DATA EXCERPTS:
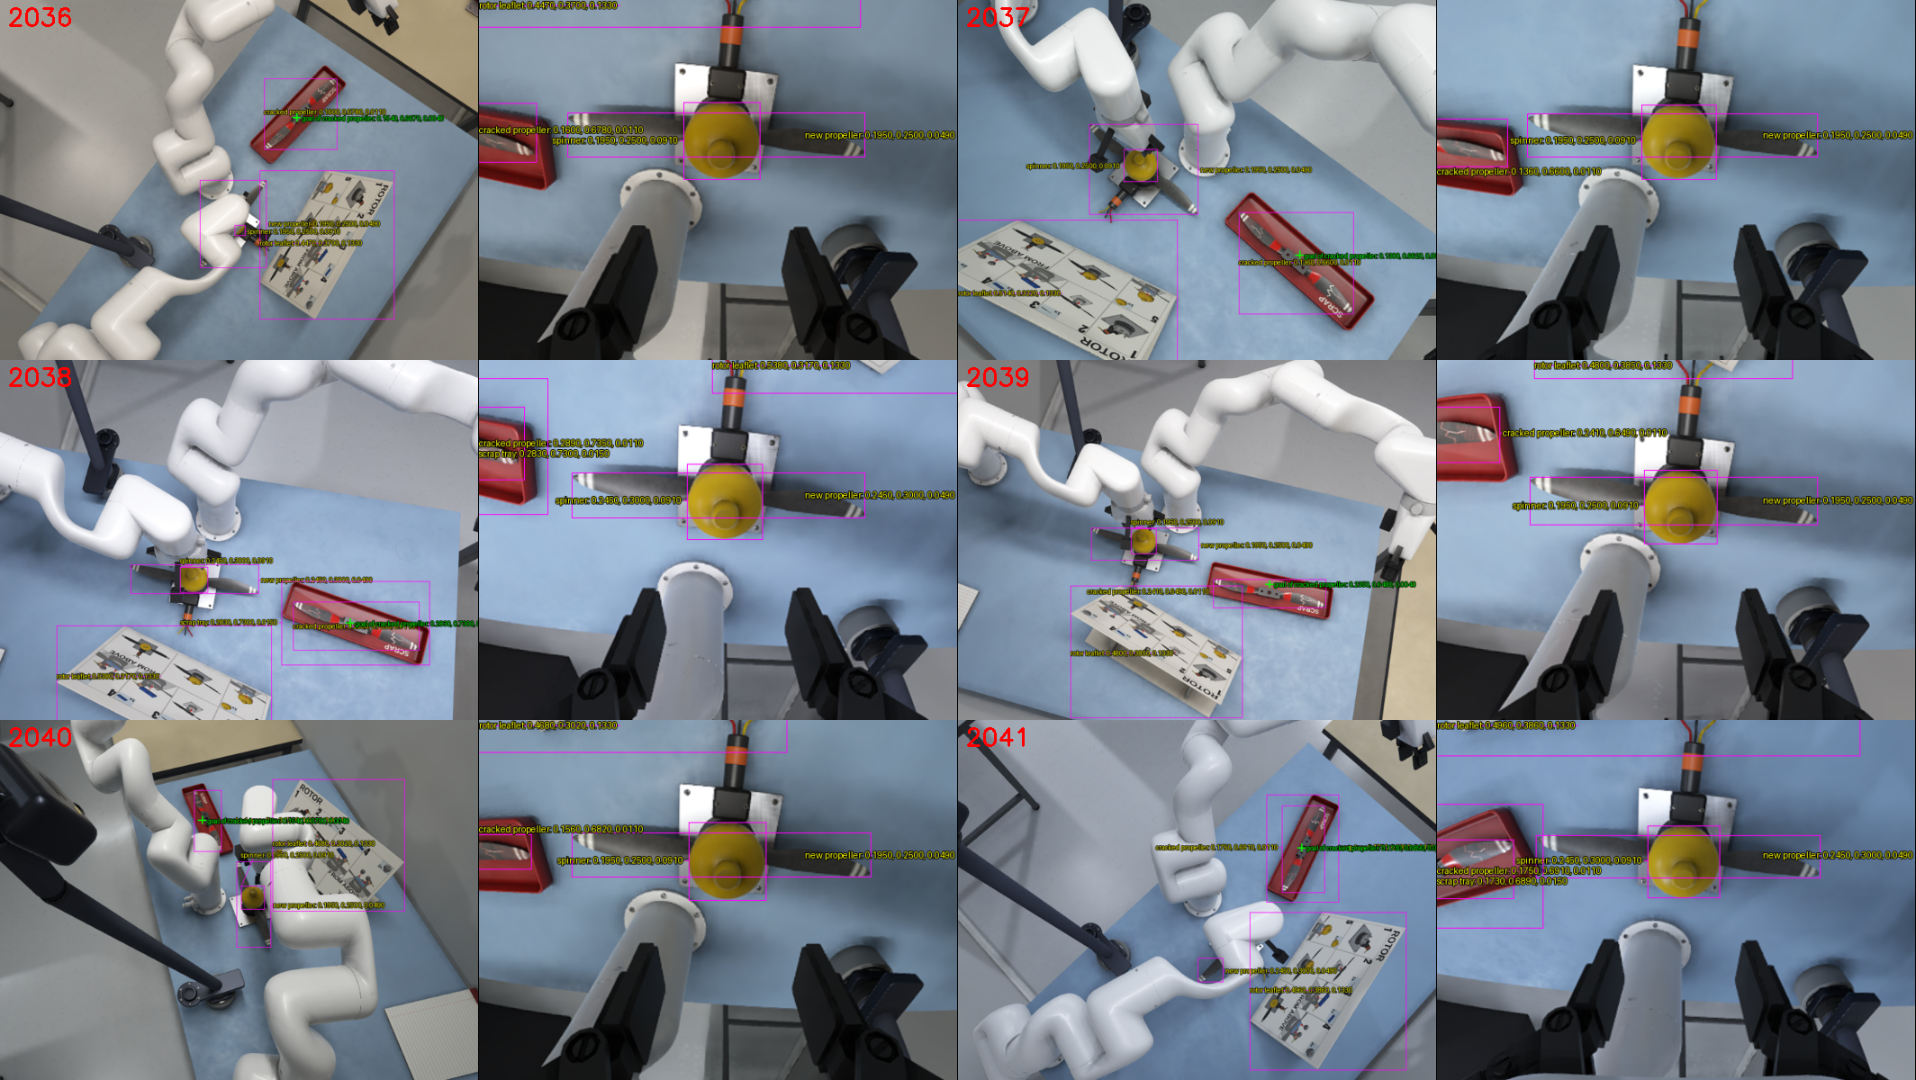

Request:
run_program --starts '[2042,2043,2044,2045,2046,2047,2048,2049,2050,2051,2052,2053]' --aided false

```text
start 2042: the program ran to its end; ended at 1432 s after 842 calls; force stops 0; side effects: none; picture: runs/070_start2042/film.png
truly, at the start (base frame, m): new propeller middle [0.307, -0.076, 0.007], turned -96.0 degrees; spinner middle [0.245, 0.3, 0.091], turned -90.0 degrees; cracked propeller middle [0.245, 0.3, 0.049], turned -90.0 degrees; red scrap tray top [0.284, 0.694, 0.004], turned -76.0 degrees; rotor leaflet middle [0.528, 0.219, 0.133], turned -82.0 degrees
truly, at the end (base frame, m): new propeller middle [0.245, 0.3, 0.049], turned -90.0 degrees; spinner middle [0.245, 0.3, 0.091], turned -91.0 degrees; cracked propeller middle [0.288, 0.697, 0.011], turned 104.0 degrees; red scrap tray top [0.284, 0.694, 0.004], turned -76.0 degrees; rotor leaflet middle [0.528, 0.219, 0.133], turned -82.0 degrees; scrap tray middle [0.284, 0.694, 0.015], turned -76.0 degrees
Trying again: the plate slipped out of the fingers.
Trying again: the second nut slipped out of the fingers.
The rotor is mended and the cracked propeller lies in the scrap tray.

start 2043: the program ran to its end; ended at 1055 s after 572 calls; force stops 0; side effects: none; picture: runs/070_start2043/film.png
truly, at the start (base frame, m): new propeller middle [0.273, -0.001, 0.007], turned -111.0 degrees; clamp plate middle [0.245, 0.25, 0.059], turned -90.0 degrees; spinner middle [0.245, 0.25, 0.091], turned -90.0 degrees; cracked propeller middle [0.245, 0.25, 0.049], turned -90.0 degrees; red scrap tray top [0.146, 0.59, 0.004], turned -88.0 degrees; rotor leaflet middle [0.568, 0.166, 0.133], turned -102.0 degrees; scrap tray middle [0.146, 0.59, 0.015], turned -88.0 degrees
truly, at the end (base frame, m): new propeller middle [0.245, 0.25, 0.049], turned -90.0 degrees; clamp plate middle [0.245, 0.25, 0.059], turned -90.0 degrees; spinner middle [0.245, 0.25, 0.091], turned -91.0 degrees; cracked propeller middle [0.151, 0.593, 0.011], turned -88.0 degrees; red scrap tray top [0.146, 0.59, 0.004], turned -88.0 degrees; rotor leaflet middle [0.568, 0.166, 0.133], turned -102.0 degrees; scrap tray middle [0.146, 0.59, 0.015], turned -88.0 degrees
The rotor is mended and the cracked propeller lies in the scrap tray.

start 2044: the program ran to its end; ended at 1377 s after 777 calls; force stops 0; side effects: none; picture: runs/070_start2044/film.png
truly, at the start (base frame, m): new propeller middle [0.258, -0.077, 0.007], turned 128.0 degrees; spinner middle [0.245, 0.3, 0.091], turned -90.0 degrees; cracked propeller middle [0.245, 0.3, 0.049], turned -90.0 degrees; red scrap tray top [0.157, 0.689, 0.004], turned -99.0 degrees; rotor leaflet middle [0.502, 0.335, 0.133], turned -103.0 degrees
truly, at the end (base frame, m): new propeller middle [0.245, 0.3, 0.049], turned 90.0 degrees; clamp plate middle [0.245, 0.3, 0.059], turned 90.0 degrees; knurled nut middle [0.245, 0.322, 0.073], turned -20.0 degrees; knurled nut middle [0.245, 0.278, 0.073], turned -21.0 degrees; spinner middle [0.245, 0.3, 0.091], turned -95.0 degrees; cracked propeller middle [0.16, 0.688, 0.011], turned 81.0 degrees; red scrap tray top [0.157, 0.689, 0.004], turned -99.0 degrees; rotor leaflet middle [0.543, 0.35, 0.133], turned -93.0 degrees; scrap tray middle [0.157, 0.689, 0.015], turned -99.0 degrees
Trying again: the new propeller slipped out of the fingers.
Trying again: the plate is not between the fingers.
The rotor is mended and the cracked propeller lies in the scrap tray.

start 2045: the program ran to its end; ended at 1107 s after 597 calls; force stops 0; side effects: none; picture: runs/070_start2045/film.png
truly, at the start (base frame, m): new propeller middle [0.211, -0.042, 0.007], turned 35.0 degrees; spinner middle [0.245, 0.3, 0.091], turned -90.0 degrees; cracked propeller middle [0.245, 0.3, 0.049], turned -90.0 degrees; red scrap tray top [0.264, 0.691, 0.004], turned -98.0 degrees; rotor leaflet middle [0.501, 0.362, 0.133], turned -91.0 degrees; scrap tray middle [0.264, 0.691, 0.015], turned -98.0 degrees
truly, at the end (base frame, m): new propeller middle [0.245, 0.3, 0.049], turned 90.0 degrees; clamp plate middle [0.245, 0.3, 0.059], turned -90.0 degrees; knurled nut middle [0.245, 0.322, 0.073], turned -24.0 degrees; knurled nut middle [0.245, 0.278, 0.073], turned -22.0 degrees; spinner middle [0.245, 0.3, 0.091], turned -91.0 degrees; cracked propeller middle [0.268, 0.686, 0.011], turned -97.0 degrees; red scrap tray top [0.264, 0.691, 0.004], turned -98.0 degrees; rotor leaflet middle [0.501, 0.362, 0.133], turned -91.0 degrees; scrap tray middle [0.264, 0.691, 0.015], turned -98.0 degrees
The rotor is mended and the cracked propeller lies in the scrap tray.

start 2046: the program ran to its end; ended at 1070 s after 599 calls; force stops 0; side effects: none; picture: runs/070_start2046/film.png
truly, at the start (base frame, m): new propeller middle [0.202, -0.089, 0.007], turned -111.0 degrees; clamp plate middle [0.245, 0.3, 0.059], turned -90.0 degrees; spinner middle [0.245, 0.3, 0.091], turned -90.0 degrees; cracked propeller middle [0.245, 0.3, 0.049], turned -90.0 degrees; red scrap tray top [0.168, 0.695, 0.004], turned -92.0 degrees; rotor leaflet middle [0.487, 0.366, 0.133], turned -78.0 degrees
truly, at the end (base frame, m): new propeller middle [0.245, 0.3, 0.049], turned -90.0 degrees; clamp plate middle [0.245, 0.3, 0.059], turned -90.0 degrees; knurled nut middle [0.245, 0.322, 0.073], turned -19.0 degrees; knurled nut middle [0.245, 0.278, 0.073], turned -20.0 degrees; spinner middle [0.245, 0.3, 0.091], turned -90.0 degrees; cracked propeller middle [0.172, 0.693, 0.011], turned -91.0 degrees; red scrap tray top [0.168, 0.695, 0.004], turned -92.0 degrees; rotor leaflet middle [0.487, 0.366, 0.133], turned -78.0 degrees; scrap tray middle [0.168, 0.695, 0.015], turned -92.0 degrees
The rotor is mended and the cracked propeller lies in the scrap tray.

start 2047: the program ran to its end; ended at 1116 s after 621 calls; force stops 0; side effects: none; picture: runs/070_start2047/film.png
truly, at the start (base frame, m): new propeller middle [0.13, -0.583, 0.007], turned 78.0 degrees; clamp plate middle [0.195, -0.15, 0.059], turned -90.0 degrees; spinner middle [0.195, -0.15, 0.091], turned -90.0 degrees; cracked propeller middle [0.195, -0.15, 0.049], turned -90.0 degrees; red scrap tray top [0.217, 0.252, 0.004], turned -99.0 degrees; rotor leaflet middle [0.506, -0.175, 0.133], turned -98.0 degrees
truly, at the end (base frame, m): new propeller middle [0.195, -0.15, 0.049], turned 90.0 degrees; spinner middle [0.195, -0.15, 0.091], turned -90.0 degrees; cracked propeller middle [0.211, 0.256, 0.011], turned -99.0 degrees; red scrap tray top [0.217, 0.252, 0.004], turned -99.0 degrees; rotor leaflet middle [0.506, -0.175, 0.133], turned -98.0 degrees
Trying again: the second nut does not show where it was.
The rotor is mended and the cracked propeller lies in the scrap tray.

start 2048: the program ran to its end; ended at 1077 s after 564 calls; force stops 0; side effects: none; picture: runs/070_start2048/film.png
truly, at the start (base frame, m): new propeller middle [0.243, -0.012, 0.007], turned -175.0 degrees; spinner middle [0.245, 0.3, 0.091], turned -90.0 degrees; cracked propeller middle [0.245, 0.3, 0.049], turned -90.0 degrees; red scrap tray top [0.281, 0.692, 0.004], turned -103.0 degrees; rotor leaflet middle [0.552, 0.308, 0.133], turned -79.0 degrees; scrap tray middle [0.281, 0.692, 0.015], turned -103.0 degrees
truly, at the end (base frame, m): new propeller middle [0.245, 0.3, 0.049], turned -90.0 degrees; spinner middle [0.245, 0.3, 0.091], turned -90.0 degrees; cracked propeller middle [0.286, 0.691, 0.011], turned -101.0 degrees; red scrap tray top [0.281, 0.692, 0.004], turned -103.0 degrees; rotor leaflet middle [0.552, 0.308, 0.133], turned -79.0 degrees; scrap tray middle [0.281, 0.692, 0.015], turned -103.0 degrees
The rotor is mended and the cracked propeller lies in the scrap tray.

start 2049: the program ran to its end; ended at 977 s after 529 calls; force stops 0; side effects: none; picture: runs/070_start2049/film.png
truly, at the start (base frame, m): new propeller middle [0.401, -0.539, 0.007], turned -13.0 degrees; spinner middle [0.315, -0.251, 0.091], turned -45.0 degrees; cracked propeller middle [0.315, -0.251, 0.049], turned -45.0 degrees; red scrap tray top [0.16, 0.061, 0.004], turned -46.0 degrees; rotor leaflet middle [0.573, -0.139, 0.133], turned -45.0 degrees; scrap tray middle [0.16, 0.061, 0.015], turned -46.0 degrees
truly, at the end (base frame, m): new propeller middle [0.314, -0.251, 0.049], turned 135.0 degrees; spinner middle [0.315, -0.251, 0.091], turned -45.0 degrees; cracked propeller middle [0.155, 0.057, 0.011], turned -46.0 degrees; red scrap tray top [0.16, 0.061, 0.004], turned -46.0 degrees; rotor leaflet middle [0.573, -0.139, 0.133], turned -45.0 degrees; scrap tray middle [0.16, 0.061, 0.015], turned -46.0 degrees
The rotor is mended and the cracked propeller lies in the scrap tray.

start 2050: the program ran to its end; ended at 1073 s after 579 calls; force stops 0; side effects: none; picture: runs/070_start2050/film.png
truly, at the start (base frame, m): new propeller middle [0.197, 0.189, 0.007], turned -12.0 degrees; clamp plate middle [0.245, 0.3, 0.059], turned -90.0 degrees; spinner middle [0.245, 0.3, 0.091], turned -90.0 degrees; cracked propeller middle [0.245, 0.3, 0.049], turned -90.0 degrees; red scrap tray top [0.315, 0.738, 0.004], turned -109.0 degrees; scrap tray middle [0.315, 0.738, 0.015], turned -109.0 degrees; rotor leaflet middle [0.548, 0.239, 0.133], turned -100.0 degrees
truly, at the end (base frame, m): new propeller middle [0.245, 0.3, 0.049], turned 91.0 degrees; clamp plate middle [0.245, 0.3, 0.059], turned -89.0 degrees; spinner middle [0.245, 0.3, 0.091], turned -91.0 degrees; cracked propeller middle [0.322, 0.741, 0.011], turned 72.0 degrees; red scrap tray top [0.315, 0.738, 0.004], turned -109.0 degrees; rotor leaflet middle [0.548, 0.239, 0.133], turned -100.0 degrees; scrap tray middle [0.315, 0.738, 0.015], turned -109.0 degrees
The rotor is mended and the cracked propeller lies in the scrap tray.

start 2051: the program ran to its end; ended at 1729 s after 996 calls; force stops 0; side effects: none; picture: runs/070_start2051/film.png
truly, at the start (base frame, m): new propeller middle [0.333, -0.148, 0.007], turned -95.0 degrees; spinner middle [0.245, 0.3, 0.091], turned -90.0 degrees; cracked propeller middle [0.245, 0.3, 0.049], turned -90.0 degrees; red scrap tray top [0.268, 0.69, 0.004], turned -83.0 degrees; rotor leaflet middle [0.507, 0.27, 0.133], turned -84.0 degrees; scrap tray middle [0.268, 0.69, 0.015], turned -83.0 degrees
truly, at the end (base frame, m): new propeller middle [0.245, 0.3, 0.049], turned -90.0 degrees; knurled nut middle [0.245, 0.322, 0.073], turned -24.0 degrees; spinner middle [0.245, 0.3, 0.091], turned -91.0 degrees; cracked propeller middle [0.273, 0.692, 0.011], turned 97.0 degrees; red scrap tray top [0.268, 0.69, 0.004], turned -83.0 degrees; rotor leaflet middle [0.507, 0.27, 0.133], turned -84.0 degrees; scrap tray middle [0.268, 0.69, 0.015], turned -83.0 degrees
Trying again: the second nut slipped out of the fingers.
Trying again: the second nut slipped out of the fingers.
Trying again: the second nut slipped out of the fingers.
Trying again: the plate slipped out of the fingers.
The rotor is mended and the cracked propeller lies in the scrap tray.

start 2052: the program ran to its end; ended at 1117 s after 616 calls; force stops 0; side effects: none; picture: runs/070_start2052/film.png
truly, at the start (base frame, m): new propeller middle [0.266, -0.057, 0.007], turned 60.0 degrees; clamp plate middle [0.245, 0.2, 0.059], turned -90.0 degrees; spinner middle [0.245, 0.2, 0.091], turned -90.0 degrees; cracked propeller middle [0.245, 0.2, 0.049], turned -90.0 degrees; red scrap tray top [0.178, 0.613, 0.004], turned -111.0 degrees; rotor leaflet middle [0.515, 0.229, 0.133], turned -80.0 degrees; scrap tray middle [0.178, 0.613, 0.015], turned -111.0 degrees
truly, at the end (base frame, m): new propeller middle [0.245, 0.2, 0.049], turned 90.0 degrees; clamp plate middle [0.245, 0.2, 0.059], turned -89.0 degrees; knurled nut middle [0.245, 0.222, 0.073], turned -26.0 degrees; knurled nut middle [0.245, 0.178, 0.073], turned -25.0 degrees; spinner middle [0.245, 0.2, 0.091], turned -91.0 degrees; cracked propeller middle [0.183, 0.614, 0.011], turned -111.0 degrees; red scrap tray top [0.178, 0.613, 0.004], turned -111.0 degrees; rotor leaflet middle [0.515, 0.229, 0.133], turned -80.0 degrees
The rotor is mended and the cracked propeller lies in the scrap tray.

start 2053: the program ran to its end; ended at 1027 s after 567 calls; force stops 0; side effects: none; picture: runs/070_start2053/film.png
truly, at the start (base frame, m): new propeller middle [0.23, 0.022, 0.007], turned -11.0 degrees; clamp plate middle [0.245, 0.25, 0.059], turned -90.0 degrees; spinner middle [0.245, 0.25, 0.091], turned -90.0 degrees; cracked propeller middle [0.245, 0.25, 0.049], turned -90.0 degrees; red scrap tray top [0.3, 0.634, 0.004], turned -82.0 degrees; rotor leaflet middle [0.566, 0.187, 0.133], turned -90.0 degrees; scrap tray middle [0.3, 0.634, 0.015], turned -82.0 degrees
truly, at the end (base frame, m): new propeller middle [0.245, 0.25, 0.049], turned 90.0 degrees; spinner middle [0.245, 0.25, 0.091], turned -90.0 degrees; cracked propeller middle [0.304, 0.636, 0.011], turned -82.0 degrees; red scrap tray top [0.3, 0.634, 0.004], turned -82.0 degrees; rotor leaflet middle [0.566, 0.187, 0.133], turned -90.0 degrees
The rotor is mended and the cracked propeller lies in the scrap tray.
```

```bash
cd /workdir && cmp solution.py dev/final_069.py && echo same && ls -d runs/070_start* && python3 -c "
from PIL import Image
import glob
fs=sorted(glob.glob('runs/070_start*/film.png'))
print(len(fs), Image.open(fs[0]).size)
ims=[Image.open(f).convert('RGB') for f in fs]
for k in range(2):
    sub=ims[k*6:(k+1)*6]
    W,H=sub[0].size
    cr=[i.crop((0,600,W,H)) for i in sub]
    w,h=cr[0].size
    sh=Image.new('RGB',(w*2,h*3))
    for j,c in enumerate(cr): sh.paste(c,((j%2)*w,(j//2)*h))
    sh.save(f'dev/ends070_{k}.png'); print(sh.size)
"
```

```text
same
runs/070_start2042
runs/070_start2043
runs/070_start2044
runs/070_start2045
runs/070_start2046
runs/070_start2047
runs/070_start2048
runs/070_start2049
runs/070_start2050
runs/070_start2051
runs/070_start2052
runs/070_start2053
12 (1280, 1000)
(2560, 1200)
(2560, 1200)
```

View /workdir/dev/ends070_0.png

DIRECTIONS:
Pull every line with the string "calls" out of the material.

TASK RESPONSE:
start 2042: the program ran to its end; ended at 1432 s after 842 calls; force stops 0; side effects: none; picture: runs/070_start2042/film.png
start 2043: the program ran to its end; ended at 1055 s after 572 calls; force stops 0; side effects: none; picture: runs/070_start2043/film.png
start 2044: the program ran to its end; ended at 1377 s after 777 calls; force stops 0; side effects: none; picture: runs/070_start2044/film.png
start 2045: the program ran to its end; ended at 1107 s after 597 calls; force stops 0; side effects: none; picture: runs/070_start2045/film.png
start 2046: the program ran to its end; ended at 1070 s after 599 calls; force stops 0; side effects: none; picture: runs/070_start2046/film.png
start 2047: the program ran to its end; ended at 1116 s after 621 calls; force stops 0; side effects: none; picture: runs/070_start2047/film.png
start 2048: the program ran to its end; ended at 1077 s after 564 calls; force stops 0; side effects: none; picture: runs/070_start2048/film.png
start 2049: the program ran to its end; ended at 977 s after 529 calls; force stops 0; side effects: none; picture: runs/070_start2049/film.png
start 2050: the program ran to its end; ended at 1073 s after 579 calls; force stops 0; side effects: none; picture: runs/070_start2050/film.png
start 2051: the program ran to its end; ended at 1729 s after 996 calls; force stops 0; side effects: none; picture: runs/070_start2051/film.png
start 2052: the program ran to its end; ended at 1117 s after 616 calls; force stops 0; side effects: none; picture: runs/070_start2052/film.png
start 2053: the program ran to its end; ended at 1027 s after 567 calls; force stops 0; side effects: none; picture: runs/070_start2053/film.png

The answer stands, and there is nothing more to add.